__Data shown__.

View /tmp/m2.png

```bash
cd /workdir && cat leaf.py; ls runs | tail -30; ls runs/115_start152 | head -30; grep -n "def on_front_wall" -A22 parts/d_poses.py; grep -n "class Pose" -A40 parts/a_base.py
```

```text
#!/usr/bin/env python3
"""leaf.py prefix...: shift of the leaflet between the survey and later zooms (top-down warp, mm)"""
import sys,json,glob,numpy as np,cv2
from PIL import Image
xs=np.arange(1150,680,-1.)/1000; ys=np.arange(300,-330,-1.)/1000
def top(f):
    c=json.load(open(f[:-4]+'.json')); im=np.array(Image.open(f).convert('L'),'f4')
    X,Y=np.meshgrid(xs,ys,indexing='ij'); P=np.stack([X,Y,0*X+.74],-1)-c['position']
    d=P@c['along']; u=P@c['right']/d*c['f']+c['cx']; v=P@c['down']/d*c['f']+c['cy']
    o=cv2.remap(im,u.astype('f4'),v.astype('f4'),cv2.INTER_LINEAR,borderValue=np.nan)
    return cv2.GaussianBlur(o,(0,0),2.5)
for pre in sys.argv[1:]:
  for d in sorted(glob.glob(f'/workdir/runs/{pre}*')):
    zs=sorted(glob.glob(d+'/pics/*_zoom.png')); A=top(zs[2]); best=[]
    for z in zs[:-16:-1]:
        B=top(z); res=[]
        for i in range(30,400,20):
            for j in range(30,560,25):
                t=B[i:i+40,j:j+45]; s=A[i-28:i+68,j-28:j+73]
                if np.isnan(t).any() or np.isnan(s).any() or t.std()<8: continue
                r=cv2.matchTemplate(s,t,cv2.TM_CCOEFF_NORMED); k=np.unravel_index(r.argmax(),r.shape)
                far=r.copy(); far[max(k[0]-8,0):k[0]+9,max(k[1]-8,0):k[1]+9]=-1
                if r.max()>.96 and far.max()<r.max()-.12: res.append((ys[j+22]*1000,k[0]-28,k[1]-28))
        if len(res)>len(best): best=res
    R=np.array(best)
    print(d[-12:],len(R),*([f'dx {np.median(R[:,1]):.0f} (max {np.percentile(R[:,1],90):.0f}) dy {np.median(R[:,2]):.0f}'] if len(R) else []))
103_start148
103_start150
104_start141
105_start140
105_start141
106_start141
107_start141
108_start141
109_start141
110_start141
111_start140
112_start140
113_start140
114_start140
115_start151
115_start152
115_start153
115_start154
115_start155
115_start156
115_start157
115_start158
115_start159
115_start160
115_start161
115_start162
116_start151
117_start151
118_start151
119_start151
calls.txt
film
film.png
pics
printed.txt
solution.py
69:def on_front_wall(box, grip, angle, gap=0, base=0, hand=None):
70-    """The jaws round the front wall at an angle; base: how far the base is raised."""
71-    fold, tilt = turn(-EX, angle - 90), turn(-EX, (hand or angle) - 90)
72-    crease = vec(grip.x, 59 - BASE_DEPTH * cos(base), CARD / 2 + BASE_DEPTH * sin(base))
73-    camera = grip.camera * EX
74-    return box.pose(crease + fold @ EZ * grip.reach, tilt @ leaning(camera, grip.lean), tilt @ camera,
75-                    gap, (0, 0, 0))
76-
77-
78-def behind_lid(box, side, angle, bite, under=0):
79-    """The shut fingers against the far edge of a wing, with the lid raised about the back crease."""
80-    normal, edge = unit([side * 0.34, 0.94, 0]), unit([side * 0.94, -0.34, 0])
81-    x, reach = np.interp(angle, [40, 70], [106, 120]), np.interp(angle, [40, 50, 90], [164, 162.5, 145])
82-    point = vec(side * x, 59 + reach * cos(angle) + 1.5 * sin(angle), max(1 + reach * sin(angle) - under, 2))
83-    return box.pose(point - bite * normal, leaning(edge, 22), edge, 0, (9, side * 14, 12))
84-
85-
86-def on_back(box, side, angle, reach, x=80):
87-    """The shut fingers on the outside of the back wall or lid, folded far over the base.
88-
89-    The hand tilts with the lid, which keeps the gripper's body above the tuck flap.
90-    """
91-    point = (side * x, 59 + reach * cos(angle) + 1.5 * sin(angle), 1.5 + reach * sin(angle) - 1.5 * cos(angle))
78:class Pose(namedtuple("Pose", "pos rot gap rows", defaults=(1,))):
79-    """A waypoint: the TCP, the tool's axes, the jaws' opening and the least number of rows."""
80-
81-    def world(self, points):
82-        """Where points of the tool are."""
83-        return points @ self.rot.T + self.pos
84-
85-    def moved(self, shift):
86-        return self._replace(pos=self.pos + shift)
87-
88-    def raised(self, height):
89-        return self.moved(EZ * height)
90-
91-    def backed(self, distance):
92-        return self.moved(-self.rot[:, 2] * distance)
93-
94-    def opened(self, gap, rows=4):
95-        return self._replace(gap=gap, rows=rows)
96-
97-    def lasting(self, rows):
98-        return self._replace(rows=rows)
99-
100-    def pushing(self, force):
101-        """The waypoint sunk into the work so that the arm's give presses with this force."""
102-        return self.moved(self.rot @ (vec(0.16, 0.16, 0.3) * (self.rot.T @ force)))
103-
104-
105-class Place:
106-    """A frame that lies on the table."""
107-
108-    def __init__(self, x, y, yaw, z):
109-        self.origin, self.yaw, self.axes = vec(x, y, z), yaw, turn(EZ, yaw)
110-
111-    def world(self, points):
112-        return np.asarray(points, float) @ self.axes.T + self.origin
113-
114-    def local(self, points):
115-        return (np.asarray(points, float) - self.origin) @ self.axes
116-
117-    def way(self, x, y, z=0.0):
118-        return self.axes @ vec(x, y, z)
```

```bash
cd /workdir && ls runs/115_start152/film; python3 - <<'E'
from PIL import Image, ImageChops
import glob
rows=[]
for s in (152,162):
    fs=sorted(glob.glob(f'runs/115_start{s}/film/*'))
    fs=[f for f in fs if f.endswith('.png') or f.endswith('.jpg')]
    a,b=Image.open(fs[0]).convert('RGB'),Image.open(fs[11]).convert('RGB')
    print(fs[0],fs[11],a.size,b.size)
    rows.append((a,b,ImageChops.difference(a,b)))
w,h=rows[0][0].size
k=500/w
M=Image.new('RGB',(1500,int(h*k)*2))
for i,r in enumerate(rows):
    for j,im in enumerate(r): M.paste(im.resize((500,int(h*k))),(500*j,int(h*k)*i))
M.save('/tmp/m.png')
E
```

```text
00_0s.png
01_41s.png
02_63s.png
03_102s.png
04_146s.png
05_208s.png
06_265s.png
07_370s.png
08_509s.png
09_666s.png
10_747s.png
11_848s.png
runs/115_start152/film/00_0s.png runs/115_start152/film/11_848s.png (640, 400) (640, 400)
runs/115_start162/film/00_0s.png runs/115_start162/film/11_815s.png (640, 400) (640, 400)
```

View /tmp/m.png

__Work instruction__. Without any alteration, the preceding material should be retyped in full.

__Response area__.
View /tmp/m2.png

```bash
cd /workdir && cat leaf.py; ls runs | tail -30; ls runs/115_start152 | head -30; grep -n "def on_front_wall" -A22 parts/d_poses.py; grep -n "class Pose" -A40 parts/a_base.py
```

```text
#!/usr/bin/env python3
"""leaf.py prefix...: shift of the leaflet between the survey and later zooms (top-down warp, mm)"""
import sys,json,glob,numpy as np,cv2
from PIL import Image
xs=np.arange(1150,680,-1.)/1000; ys=np.arange(300,-330,-1.)/1000
def top(f):
    c=json.load(open(f[:-4]+'.json')); im=np.array(Image.open(f).convert('L'),'f4')
    X,Y=np.meshgrid(xs,ys,indexing='ij'); P=np.stack([X,Y,0*X+.74],-1)-c['position']
    d=P@c['along']; u=P@c['right']/d*c['f']+c['cx']; v=P@c['down']/d*c['f']+c['cy']
    o=cv2.remap(im,u.astype('f4'),v.astype('f4'),cv2.INTER_LINEAR,borderValue=np.nan)
    return cv2.GaussianBlur(o,(0,0),2.5)
for pre in sys.argv[1:]:
  for d in sorted(glob.glob(f'/workdir/runs/{pre}*')):
    zs=sorted(glob.glob(d+'/pics/*_zoom.png')); A=top(zs[2]); best=[]
    for z in zs[:-16:-1]:
        B=top(z); res=[]
        for i in range(30,400,20):
            for j in range(30,560,25):
                t=B[i:i+40,j:j+45]; s=A[i-28:i+68,j-28:j+73]
                if np.isnan(t).any() or np.isnan(s).any() or t.std()<8: continue
                r=cv2.matchTemplate(s,t,cv2.TM_CCOEFF_NORMED); k=np.unravel_index(r.argmax(),r.shape)
                far=r.copy(); far[max(k[0]-8,0):k[0]+9,max(k[1]-8,0):k[1]+9]=-1
                if r.max()>.96 and far.max()<r.max()-.12: res.append((ys[j+22]*1000,k[0]-28,k[1]-28))
        if len(res)>len(best): best=res
    R=np.array(best)
    print(d[-12:],len(R),*([f'dx {np.median(R[:,1]):.0f} (max {np.percentile(R[:,1],90):.0f}) dy {np.median(R[:,2]):.0f}'] if len(R) else []))
103_start148
103_start150
104_start141
105_start140
105_start141
106_start141
107_start141
108_start141
109_start141
110_start141
111_start140
112_start140
113_start140
114_start140
115_start151
115_start152
115_start153
115_start154
115_start155
115_start156
115_start157
115_start158
115_start159
115_start160
115_start161
115_start162
116_start151
117_start151
118_start151
119_start151
calls.txt
film
film.png
pics
printed.txt
solution.py
69:def on_front_wall(box, grip, angle, gap=0, base=0, hand=None):
70-    """The jaws round the front wall at an angle; base: how far the base is raised."""
71-    fold, tilt = turn(-EX, angle - 90), turn(-EX, (hand or angle) - 90)
72-    crease = vec(grip.x, 59 - BASE_DEPTH * cos(base), CARD / 2 + BASE_DEPTH * sin(base))
73-    camera = grip.camera * EX
74-    return box.pose(crease + fold @ EZ * grip.reach, tilt @ leaning(camera, grip.lean), tilt @ camera,
75-                    gap, (0, 0, 0))
76-
77-
78-def behind_lid(box, side, angle, bite, under=0):
79-    """The shut fingers against the far edge of a wing, with the lid raised about the back crease."""
80-    normal, edge = unit([side * 0.34, 0.94, 0]), unit([side * 0.94, -0.34, 0])
81-    x, reach = np.interp(angle, [40, 70], [106, 120]), np.interp(angle, [40, 50, 90], [164, 162.5, 145])
82-    point = vec(side * x, 59 + reach * cos(angle) + 1.5 * sin(angle), max(1 + reach * sin(angle) - under, 2))
83-    return box.pose(point - bite * normal, leaning(edge, 22), edge, 0, (9, side * 14, 12))
84-
85-
86-def on_back(box, side, angle, reach, x=80):
87-    """The shut fingers on the outside of the back wall or lid, folded far over the base.
88-
89-    The hand tilts with the lid, which keeps the gripper's body above the tuck flap.
90-    """
91-    point = (side * x, 59 + reach * cos(angle) + 1.5 * sin(angle), 1.5 + reach * sin(angle) - 1.5 * cos(angle))
78:class Pose(namedtuple("Pose", "pos rot gap rows", defaults=(1,))):
79-    """A waypoint: the TCP, the tool's axes, the jaws' opening and the least number of rows."""
80-
81-    def world(self, points):
82-        """Where points of the tool are."""
83-        return points @ self.rot.T + self.pos
84-
85-    def moved(self, shift):
86-        return self._replace(pos=self.pos + shift)
87-
88-    def raised(self, height):
89-        return self.moved(EZ * height)
90-
91-    def backed(self, distance):
92-        return self.moved(-self.rot[:, 2] * distance)
93-
94-    def opened(self, gap, rows=4):
95-        return self._replace(gap=gap, rows=rows)
96-
97-    def lasting(self, rows):
98-        return self._replace(rows=rows)
99-
100-    def pushing(self, force):
101-        """The waypoint sunk into the work so that the arm's give presses with this force."""
102-        return self.moved(self.rot @ (vec(0.16, 0.16, 0.3) * (self.rot.T @ force)))
103-
104-
105-class Place:
106-    """A frame that lies on the table."""
107-
108-    def __init__(self, x, y, yaw, z):
109-        self.origin, self.yaw, self.axes = vec(x, y, z), yaw, turn(EZ, yaw)
110-
111-    def world(self, points):
112-        return np.asarray(points, float) @ self.axes.T + self.origin
113-
114-    def local(self, points):
115-        return (np.asarray(points, float) - self.origin) @ self.axes
116-
117-    def way(self, x, y, z=0.0):
118-        return self.axes @ vec(x, y, z)
```

```bash
cd /workdir && ls runs/115_start152/film; python3 - <<'E'
from PIL import Image, ImageChops
import glob
rows=[]
for s in (152,162):
    fs=sorted(glob.glob(f'runs/115_start{s}/film/*'))
    fs=[f for f in fs if f.endswith('.png') or f.endswith('.jpg')]
    a,b=Image.open(fs[0]).convert('RGB'),Image.open(fs[11]).convert('RGB')
    print(fs[0],fs[11],a.size,b.size)
    rows.append((a,b,ImageChops.difference(a,b)))
w,h=rows[0][0].size
k=500/w
M=Image.new('RGB',(1500,int(h*k)*2))
for i,r in enumerate(rows):
    for j,im in enumerate(r): M.paste(im.resize((500,int(h*k))),(500*j,int(h*k)*i))
M.save('/tmp/m.png')
E
```

```text
00_0s.png
01_41s.png
02_63s.png
03_102s.png
04_146s.png
05_208s.png
06_265s.png
07_370s.png
08_509s.png
09_666s.png
10_747s.png
11_848s.png
runs/115_start152/film/00_0s.png runs/115_start152/film/11_848s.png (640, 400) (640, 400)
runs/115_start162/film/00_0s.png runs/115_start162/film/11_815s.png (640, 400) (640, 400)
```

View /tmp/m.png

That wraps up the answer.